SUMMARY OF THE INVENTION

[0014] It is known to treat psoriasis with a corticosteroid, normally dispersed in a pharmaceutically accepted vehicle/carrier that usually consists of an oil, lotion or cream and may contain a skin penetrating enhancer, and to cover the treatment area with an occlusive dressing. In accordance with the present invention, it has been found that inclusion of an additional ingredient, namely a moist, non-viscous, semi-solid gelatinous paste, in the treatment composition, substantially improves the results achieved.

[0015] The paste ingredient may contain specific active ingredients or simple materials such as oils, waxes and starch and also removes metabolic wastes and impurities. As an essential requirement, the paste must not dissipate or completely absorb into the skin for a minimum of 48 hours with the use of an occlusive.

[0016] Thus, the present formulation is comprised of a corticosteroid, normally dispersed in a pharmaceutically accepted vehicle/carrier that usually consists of an oil, lotion or cream and may contain a skin penetrating enhancer, in combination with a paste having the above characteristics. These ingredients may be combined prior to application, or applied separately.

[0017] This composition is applied to the affected area, and covered with a non-permeable occlusive placed over the active lesion and remains for 72 to 96 hours and to be removed daily for dressing changes. The combination of the aforementioned components and their method of application are critical to the results.

[0018] Accordingly, it is an object of the present invention to provide a unique composition wherein one of the four critical elements is a compound that is a non-viscous, semi-solid gelatinous paste that may contain specific active ingredients or simple materials such as oils, waxes and starch and also removes metabolic wastes and impurities and does not dissipate or completely absorb into the skin with the use of an occlusive for a minimum of 48 hours. The compound referred to is unique and is not equivalent to a lotion composition which is liquid in form and is comprised primarily of water and emolients.

[0019] These and other aspects of the present invention will become apparent to those skilled in the art.

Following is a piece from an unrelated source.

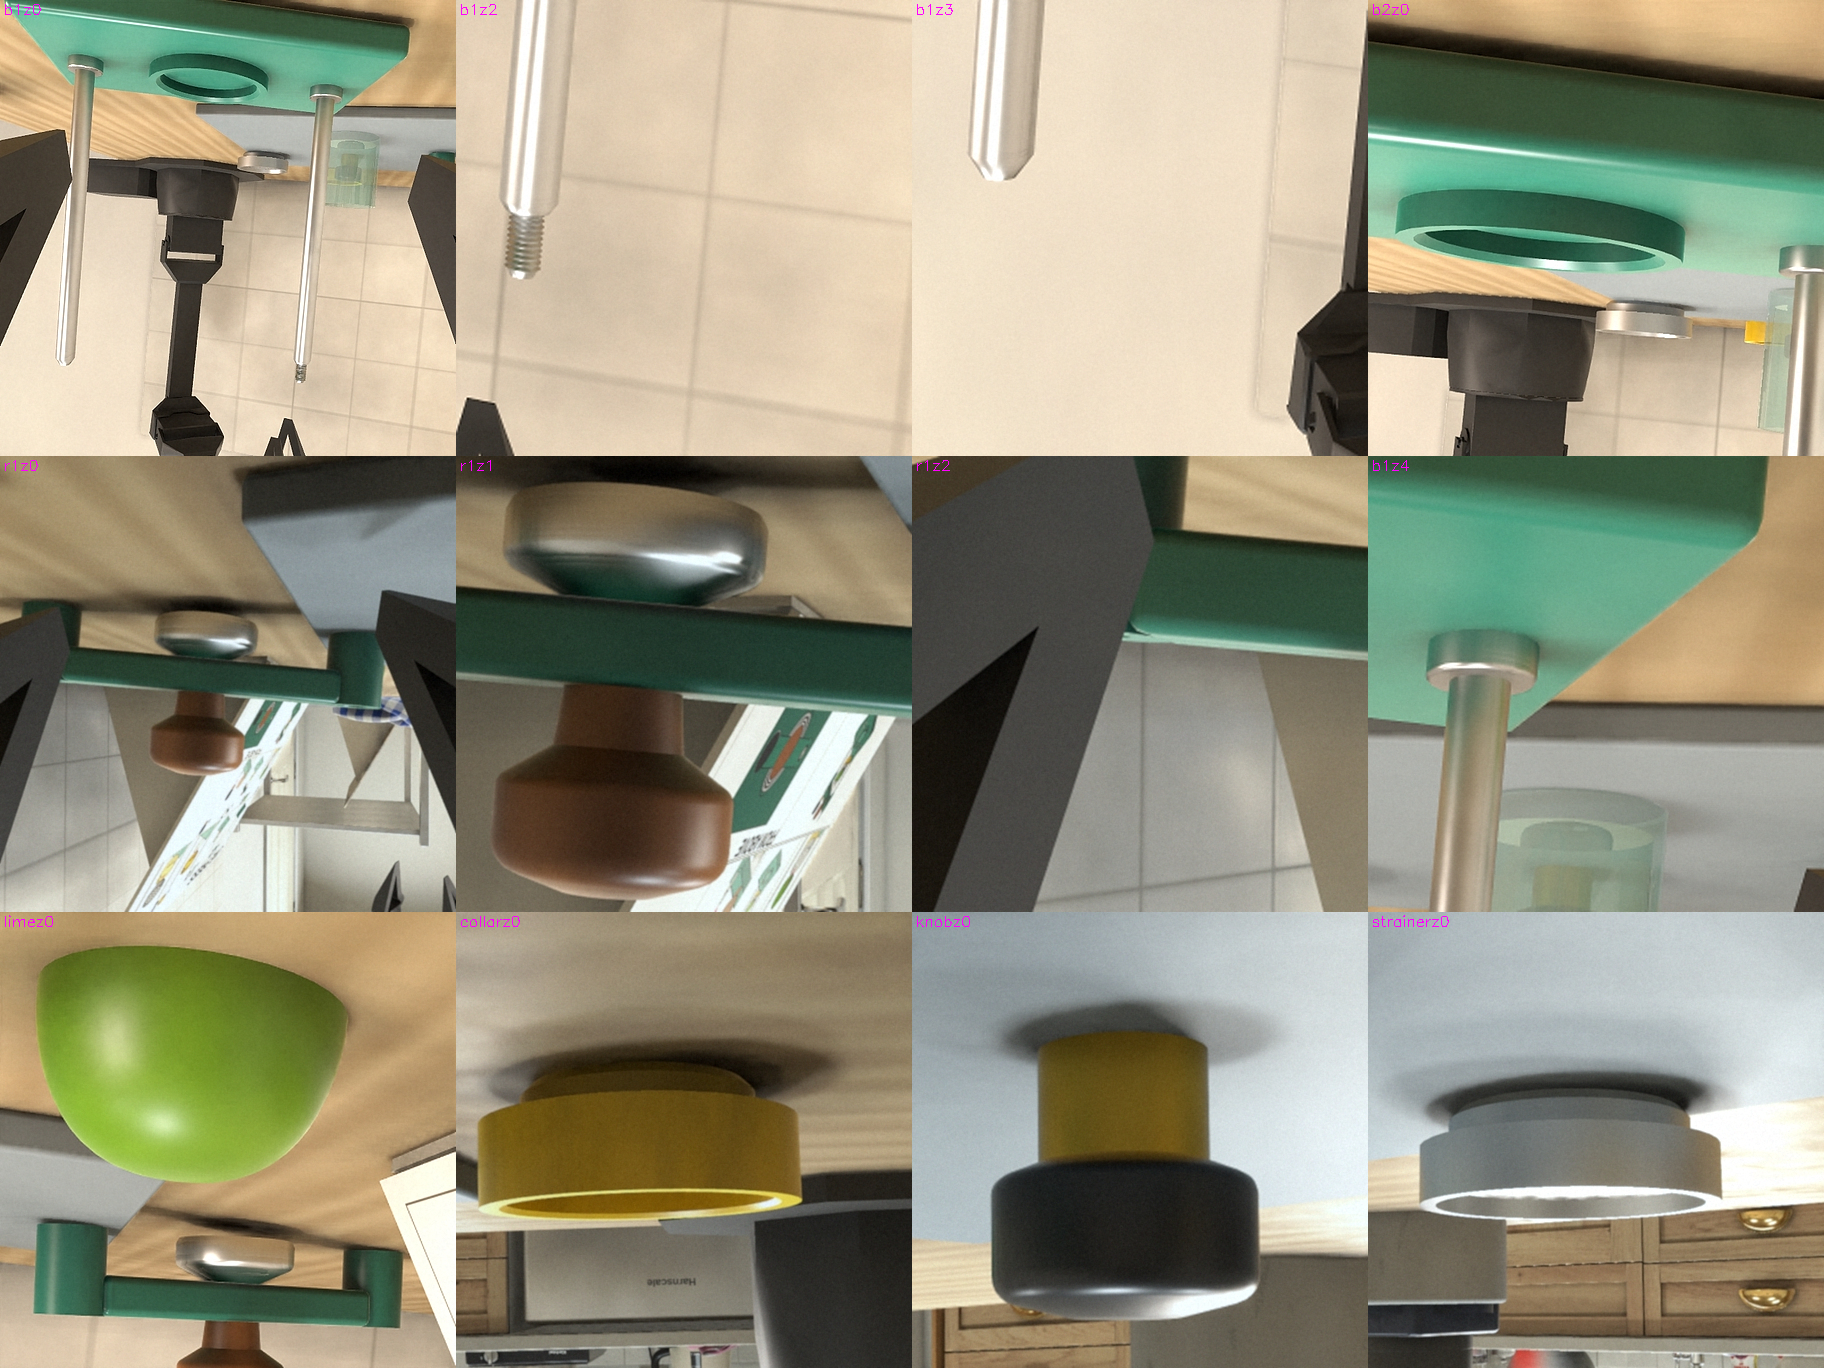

DETAILED DESCRIPTION OF THE INVENTION

[0020] Efficacy of this invention is dependent on multiple factors whereas the four components described along with the method of application resulted in unexpected results i.e.; remission of the majority of lesions with reoccurrence of a small percentage. The invention relates to a pharmaceutical composition, or system, for topical administration comprising of:

[0021] A) A corticosteroid;

[0022] B) A pharmaceutically accepted vehicle containing an oil, cream, lotion, jelly etc. and may contain a penetrating enhancer;

[0023] C) A composition that is comprised of a moist, non-viscous, semi-solid gelatinous paste that may contain specific active ingredients or simple materials such as oils, waxes, and starch and also removes metabolic wastes and impurities and must not dissipate or completely absorb into the skin for a minimum of 48 hours with the use of an occlusive. Description of the preferred embodiments include: Mineral oil, Lanolin, Beeswax, Cetyl Esters, Zinc Oxide, Witch Hazel, Propylene Glycol, Cocoa Butter, Glycerin, SD Alcohol 40, Boric Acid, Petrolatum, Methylparaben, Propylparaben, Camphor, Benzoin, Chromium Hydroxide Green, Menthol, Ceresin and Iron Oxides; and

[0024] D) A non-permeable barrier/occlusive appropriately shaped and sized to cover the application of the admixed products applied to the lesions for 72 to 96 hour periods only to be removed daily for dressing changes and reapplication of the aforementioned components. Whereas the combined therapy is more efficacious than either ingredient or treatment modality alone.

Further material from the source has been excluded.